Job 15:20-21

De ervaring van de goddeloze

Zelfbewust wijst Elifaz op zijn autoriteit om Job te onderrichten (Jb 15:17). Zoals Job aan de vrienden gevraagd heeft om naar hem te luisteren (Jb 13:6; 17), zo gebiedt Elifaz nu Job naar hem te luisteren. Job kan immers niet om de waarnemingen heen die hij, Elifaz, met zijn eigen ogen heeft gedaan. In zijn eerste rede heeft hij al een beroep gedaan op waarneming (Jb 4:8; 12-16). Zijn waarnemingen sluiten aan bij de traditie, bij wat de wijzen hebben bekendgemaakt en aan de vaderen is overgeleverd (Jb 15:18). Daarvan heeft hij kennis genomen en dat als waarheid omhelsd. Dit laatste is de kern van zijn tweede rede.
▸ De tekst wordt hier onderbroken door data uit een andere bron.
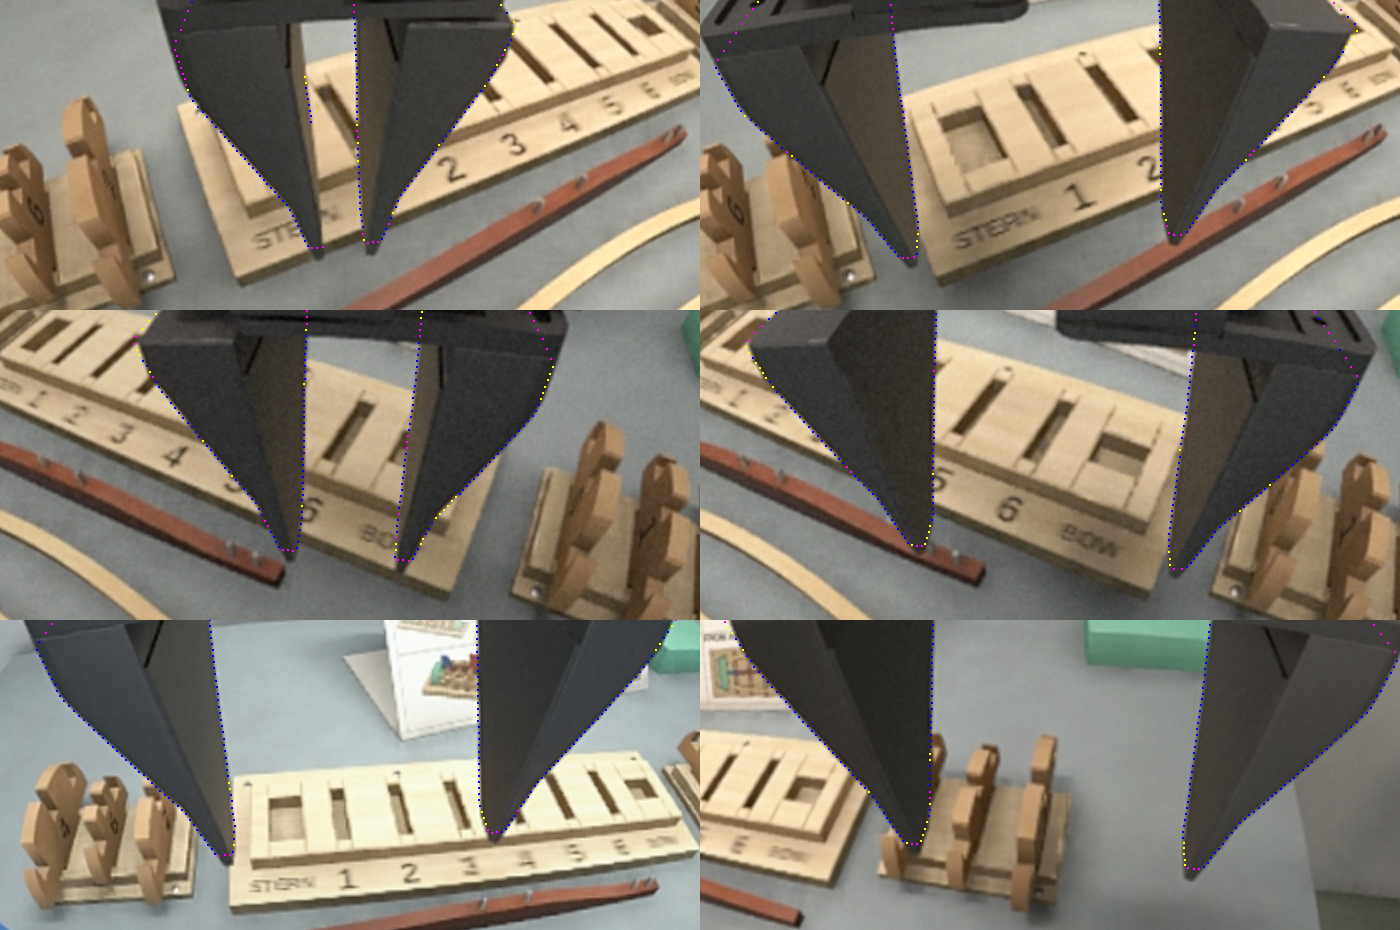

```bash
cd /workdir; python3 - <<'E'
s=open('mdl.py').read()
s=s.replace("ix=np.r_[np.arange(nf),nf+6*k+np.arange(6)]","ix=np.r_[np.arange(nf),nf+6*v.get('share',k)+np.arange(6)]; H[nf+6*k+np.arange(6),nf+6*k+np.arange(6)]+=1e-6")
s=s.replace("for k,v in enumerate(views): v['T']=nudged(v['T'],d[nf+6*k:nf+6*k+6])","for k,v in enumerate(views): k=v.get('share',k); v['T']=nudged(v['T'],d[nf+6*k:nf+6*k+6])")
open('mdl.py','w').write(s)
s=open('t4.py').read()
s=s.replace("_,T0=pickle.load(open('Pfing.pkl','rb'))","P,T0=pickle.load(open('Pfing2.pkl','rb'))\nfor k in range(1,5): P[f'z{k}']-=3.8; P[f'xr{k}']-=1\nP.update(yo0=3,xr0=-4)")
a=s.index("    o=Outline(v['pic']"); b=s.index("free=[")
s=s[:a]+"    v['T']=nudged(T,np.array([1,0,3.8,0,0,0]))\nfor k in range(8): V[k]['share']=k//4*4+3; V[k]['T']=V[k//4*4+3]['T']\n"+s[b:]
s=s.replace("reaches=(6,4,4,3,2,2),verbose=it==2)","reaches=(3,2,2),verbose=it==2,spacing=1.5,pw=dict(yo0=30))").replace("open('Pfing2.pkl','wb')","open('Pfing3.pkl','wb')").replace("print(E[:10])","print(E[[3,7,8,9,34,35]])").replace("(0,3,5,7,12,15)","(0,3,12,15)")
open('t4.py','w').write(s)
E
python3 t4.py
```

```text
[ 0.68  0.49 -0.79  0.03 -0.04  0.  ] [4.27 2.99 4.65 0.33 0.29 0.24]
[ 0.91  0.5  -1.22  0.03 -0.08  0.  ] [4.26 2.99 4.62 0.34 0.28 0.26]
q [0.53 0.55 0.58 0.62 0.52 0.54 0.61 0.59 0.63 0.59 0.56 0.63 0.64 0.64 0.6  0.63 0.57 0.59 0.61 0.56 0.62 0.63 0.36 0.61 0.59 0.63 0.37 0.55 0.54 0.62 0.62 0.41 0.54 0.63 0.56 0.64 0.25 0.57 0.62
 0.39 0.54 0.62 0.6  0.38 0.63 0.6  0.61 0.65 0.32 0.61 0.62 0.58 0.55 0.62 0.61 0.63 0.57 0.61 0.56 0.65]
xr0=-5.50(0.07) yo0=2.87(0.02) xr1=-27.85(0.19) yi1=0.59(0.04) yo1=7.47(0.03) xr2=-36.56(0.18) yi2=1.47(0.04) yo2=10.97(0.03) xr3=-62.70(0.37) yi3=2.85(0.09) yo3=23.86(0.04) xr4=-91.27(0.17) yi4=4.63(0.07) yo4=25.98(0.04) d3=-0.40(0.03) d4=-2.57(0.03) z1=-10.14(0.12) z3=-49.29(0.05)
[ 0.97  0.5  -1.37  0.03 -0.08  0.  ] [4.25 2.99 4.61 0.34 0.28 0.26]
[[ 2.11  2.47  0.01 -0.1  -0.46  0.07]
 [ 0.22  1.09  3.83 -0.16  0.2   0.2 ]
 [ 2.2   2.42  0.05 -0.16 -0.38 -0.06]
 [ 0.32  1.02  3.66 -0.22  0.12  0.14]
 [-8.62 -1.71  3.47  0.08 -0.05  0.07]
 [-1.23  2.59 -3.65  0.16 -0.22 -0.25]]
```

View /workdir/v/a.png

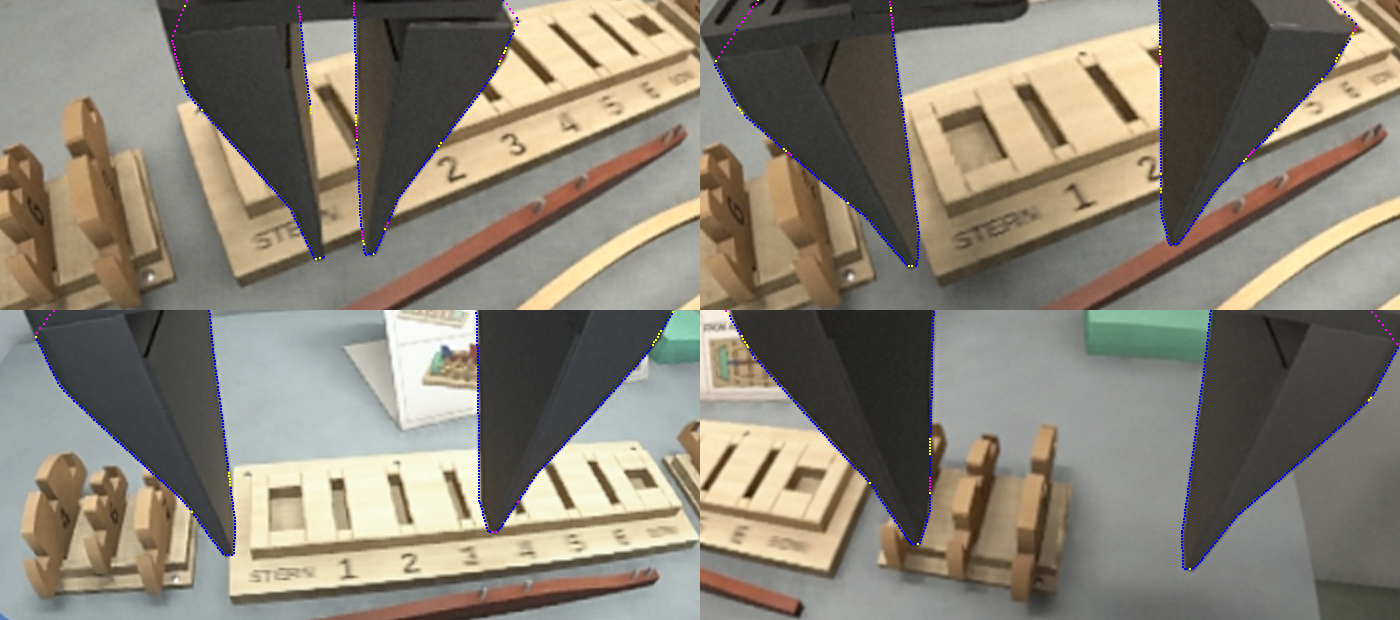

Elifaz put zijn wijsheid uit puur menselijke bronnen. Daarmee meent hij Job te kunnen overtuigen. Maar met al zijn kennis, verkregen door waarneming en traditie, heeft Elifaz geen kennis van God en ook niet van zijn eigen hart en zeker niet van het waarom van het lijden dat Job ondergaat.

In Jb 15:19 zou het kunnen gaan om Teman, het land waar Elifaz vandaan komt en dat bekendstond om zijn wijsheid (Jr 49:7; Ob 1:8-9). In elk geval is het een land waar wijzen woonden die nergens anders te vinden waren. Dat land was aan hen gegeven. Het maakte hen echter niet nederig, maar ze beroemden zich op hun wijsheid. Dat er geen vreemde door hun midden ging, kan betekenen dat niemand hun wijsheid kon beïnvloeden met verkeerde ideeën. Het was een onvermengde, zuivere wijsheid. Elifaz blaast hier wel heel hoog van de toren over de wijsheid die hij heeft waargenomen bij anderen en vooral bij zichzelf.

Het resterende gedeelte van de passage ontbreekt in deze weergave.